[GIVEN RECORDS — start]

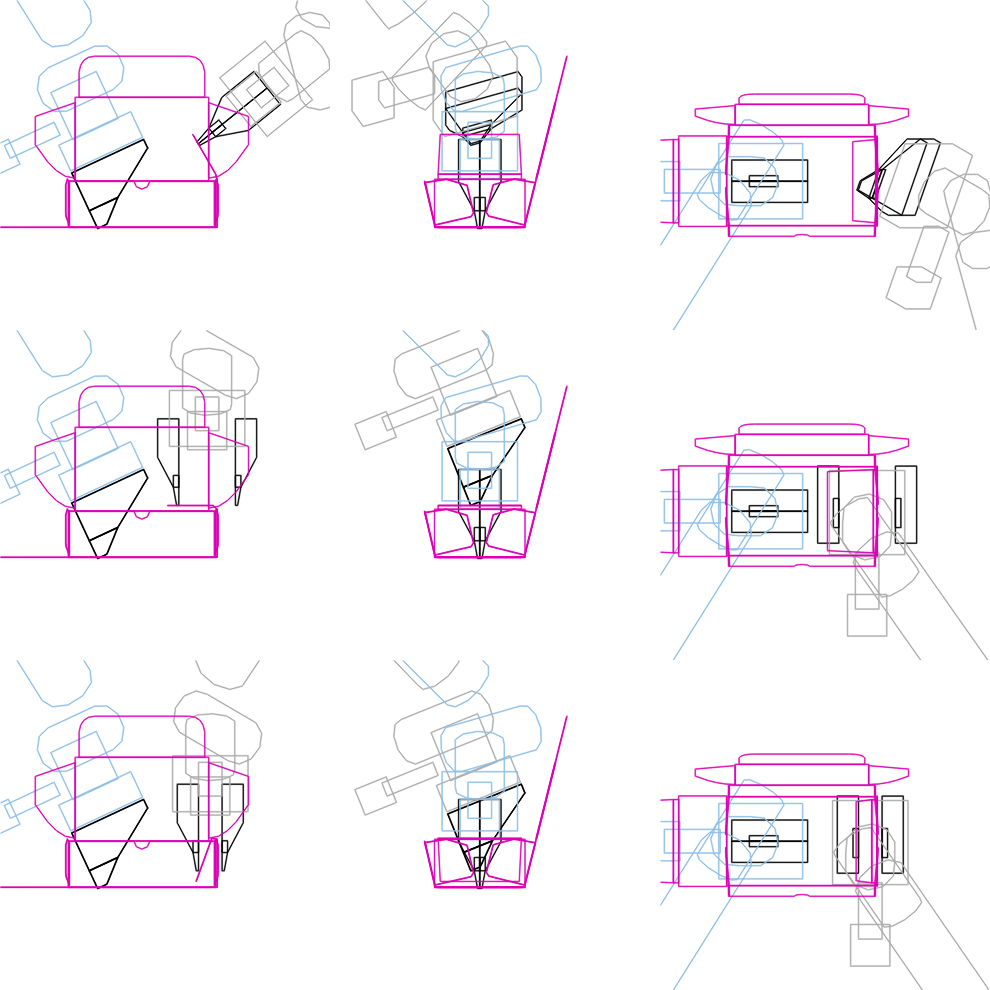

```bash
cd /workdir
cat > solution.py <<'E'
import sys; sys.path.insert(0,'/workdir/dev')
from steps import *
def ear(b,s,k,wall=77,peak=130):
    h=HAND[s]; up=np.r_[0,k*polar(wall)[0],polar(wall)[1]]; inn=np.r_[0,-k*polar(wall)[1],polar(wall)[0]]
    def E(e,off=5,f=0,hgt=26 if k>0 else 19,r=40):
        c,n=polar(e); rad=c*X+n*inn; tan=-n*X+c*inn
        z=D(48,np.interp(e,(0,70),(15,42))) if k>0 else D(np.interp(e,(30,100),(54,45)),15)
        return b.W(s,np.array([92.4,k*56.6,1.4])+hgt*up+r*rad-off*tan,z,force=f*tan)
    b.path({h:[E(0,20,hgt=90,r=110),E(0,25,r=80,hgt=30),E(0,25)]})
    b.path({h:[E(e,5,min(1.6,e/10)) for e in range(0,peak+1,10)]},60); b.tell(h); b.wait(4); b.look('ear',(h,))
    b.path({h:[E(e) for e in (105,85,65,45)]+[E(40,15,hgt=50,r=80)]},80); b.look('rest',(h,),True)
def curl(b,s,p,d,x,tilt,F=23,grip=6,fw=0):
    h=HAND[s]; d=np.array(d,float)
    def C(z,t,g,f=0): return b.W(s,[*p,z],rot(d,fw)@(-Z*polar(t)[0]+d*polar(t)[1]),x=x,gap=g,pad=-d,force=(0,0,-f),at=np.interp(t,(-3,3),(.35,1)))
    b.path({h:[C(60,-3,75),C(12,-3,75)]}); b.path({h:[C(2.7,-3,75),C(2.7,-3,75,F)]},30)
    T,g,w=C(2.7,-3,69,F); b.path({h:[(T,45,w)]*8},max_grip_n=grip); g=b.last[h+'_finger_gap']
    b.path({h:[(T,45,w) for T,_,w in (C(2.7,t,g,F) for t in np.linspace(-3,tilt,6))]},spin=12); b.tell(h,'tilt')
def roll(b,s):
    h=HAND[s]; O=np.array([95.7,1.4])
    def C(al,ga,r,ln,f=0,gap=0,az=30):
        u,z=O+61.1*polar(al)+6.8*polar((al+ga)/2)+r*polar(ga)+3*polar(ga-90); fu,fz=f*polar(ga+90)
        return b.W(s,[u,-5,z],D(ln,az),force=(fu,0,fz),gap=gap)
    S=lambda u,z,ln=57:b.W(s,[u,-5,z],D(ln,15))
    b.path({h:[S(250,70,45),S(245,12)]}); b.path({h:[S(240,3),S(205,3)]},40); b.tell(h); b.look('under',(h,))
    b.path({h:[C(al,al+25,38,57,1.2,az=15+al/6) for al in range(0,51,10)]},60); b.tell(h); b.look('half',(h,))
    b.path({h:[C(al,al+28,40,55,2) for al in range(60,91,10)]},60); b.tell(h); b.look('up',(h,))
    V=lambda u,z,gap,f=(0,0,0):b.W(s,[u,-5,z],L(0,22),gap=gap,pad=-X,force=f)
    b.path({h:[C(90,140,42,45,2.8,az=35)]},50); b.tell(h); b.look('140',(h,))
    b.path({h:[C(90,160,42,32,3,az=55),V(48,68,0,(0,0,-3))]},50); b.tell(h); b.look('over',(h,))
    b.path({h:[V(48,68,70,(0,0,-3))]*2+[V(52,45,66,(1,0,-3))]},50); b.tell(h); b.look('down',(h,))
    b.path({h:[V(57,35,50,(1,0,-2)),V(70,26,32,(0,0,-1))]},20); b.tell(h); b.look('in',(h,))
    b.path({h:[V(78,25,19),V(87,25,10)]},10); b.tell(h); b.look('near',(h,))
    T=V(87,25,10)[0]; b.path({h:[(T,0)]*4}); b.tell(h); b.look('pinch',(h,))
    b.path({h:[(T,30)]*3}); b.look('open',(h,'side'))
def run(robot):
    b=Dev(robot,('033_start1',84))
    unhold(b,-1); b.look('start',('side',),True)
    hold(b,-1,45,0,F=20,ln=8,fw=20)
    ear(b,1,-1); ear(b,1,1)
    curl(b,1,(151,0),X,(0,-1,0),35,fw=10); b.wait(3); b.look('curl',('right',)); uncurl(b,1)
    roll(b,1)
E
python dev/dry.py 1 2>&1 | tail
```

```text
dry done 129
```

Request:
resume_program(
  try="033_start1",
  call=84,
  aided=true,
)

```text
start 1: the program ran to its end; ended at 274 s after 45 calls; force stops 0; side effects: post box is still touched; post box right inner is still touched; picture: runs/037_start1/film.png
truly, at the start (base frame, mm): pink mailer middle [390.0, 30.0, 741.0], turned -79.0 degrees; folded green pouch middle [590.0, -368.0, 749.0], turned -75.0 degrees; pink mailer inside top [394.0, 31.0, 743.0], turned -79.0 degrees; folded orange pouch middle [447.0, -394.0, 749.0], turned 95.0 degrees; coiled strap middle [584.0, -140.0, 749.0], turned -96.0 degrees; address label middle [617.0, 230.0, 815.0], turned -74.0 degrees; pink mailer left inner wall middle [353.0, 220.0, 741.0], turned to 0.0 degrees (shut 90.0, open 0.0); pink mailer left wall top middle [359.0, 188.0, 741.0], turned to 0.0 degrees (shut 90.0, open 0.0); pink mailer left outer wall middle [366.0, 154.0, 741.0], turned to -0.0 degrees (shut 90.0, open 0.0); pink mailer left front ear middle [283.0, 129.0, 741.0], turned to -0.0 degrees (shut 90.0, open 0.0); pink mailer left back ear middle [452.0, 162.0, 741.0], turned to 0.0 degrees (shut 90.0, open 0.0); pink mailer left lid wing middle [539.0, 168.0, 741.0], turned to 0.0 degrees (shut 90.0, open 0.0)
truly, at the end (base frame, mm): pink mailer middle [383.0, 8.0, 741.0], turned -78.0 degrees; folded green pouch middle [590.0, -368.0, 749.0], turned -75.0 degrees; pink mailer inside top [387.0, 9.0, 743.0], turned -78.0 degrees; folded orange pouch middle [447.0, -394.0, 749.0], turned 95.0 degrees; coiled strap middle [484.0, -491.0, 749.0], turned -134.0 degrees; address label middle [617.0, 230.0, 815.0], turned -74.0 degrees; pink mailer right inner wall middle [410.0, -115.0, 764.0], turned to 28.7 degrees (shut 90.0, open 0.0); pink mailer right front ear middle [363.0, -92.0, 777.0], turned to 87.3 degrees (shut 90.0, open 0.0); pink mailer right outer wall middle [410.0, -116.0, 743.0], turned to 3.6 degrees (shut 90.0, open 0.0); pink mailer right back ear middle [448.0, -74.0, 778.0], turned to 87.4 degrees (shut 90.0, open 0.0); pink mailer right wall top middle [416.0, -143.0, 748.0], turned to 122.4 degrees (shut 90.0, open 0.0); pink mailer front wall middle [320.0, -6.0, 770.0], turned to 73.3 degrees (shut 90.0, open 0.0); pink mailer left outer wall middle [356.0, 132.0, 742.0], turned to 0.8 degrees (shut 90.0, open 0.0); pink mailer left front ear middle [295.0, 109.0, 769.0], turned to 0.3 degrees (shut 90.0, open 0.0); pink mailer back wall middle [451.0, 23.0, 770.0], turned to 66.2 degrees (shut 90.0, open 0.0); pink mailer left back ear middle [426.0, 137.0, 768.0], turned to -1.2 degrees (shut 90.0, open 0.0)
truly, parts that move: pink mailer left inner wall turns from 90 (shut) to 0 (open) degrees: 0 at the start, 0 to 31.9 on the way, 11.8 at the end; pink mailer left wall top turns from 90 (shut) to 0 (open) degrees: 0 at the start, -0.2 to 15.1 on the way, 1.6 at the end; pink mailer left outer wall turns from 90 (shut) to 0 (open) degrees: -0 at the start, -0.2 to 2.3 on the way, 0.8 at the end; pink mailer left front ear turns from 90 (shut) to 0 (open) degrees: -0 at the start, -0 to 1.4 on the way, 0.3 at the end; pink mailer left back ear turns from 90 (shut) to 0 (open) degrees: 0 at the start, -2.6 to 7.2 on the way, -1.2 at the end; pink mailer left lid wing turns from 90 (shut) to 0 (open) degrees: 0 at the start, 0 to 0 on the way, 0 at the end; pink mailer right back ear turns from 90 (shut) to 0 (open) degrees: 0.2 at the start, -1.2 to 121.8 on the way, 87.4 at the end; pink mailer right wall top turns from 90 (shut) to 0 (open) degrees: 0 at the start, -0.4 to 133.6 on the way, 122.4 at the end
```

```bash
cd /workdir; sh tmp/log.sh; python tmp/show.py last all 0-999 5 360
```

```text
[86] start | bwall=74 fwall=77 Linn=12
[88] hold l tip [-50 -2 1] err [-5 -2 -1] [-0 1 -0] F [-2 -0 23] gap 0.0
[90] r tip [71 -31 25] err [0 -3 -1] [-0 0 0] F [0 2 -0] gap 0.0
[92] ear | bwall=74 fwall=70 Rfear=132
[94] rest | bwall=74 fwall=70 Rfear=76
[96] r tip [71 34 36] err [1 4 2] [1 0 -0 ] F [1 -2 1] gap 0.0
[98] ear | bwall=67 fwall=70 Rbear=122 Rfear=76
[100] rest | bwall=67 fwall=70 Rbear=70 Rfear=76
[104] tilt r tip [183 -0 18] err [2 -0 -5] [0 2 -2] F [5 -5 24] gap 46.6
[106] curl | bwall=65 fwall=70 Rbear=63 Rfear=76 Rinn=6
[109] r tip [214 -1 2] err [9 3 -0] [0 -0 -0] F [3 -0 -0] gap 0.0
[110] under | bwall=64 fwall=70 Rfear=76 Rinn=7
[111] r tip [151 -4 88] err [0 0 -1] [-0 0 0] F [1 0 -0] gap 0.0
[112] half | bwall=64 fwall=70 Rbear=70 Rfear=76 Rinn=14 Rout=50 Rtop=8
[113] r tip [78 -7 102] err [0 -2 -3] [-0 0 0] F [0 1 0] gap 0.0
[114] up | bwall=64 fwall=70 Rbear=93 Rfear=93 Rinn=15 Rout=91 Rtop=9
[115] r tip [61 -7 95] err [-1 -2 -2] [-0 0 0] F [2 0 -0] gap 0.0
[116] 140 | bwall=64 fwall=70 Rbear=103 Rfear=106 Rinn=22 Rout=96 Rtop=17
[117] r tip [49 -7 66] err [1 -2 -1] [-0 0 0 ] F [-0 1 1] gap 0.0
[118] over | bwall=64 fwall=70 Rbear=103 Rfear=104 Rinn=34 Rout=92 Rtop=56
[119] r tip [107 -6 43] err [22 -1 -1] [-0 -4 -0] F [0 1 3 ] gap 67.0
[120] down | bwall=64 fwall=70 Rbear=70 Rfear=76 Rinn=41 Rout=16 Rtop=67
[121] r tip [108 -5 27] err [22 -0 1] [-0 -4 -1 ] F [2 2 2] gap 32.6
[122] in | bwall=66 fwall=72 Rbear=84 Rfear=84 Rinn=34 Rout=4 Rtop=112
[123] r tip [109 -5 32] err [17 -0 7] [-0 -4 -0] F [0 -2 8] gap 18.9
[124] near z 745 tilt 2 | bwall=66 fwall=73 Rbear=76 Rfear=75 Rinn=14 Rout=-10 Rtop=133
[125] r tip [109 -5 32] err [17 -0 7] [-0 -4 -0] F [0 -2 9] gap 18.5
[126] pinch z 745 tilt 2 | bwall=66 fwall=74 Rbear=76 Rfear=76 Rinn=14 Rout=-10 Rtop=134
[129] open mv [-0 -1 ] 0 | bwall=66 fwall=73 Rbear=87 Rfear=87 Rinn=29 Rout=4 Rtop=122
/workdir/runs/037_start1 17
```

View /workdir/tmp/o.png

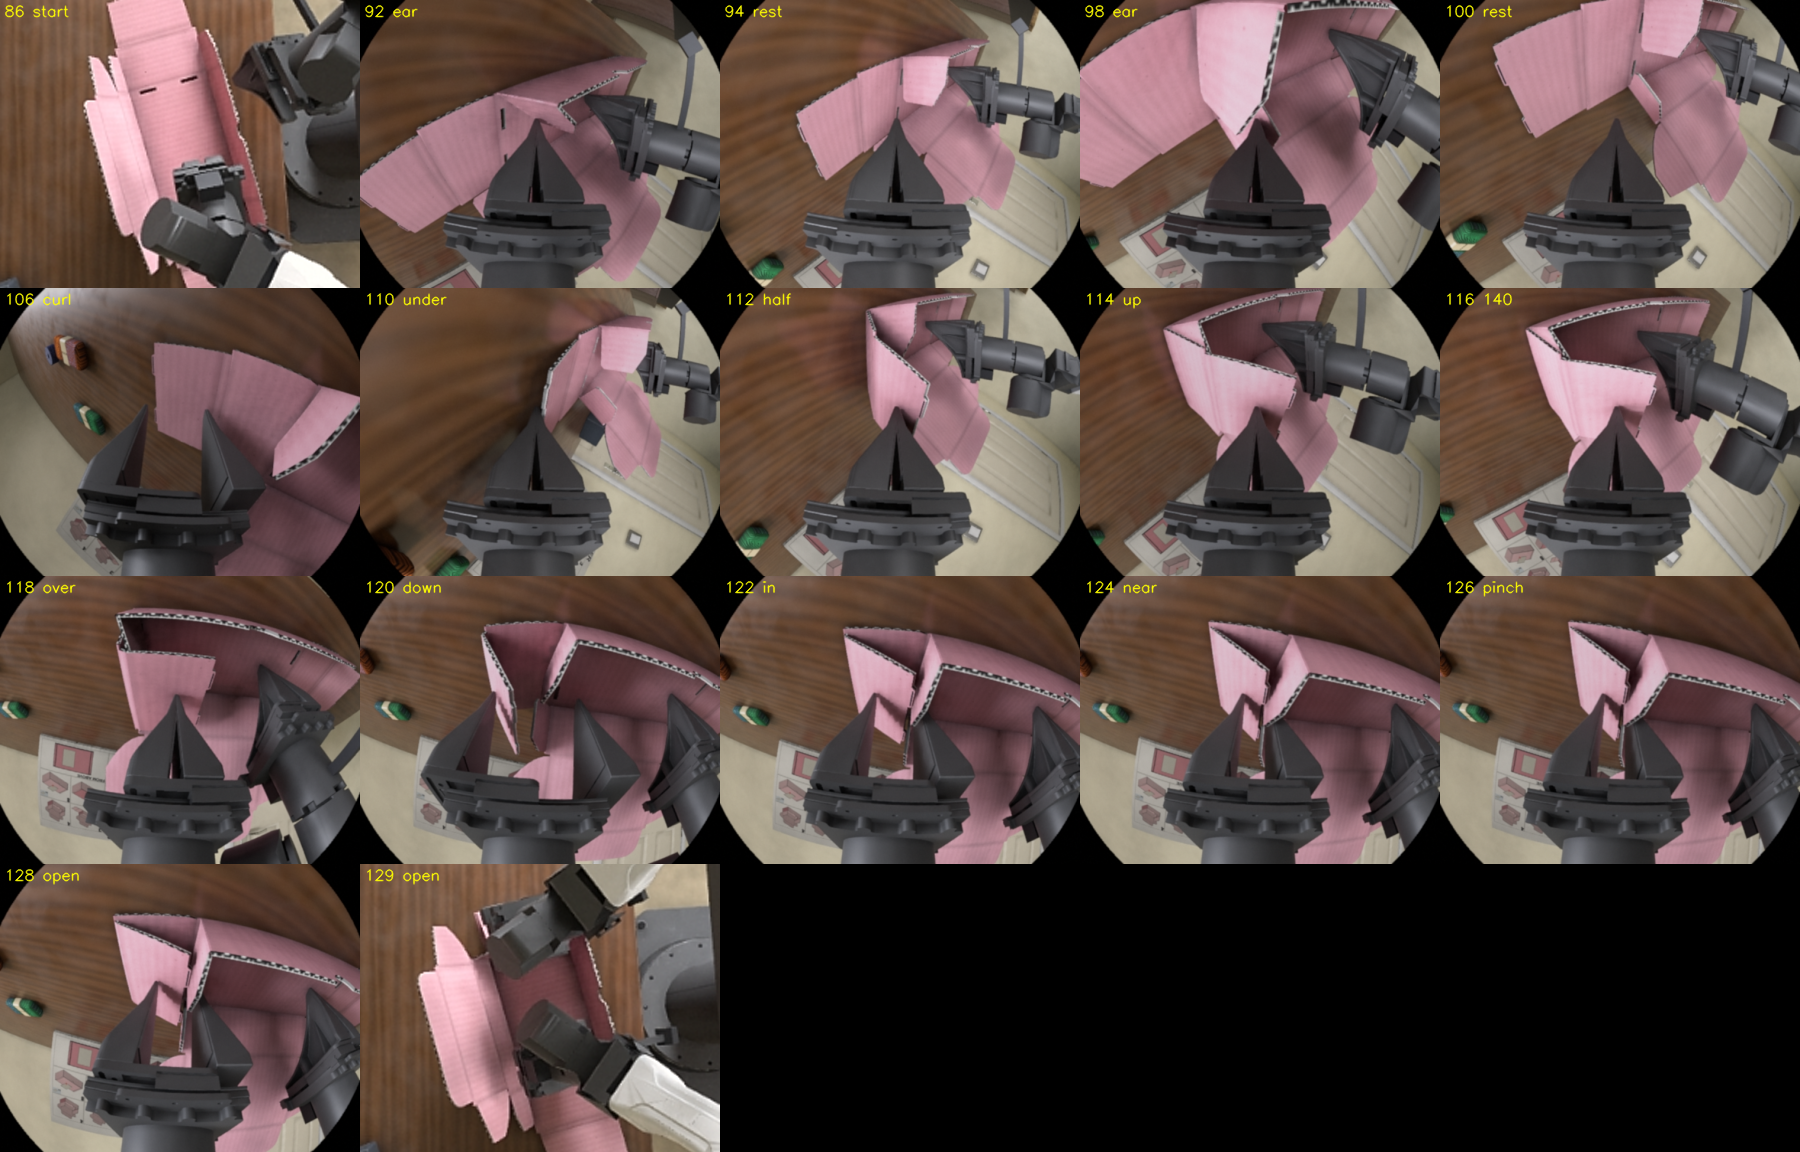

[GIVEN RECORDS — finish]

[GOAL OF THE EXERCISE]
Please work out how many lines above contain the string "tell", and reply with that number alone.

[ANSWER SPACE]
11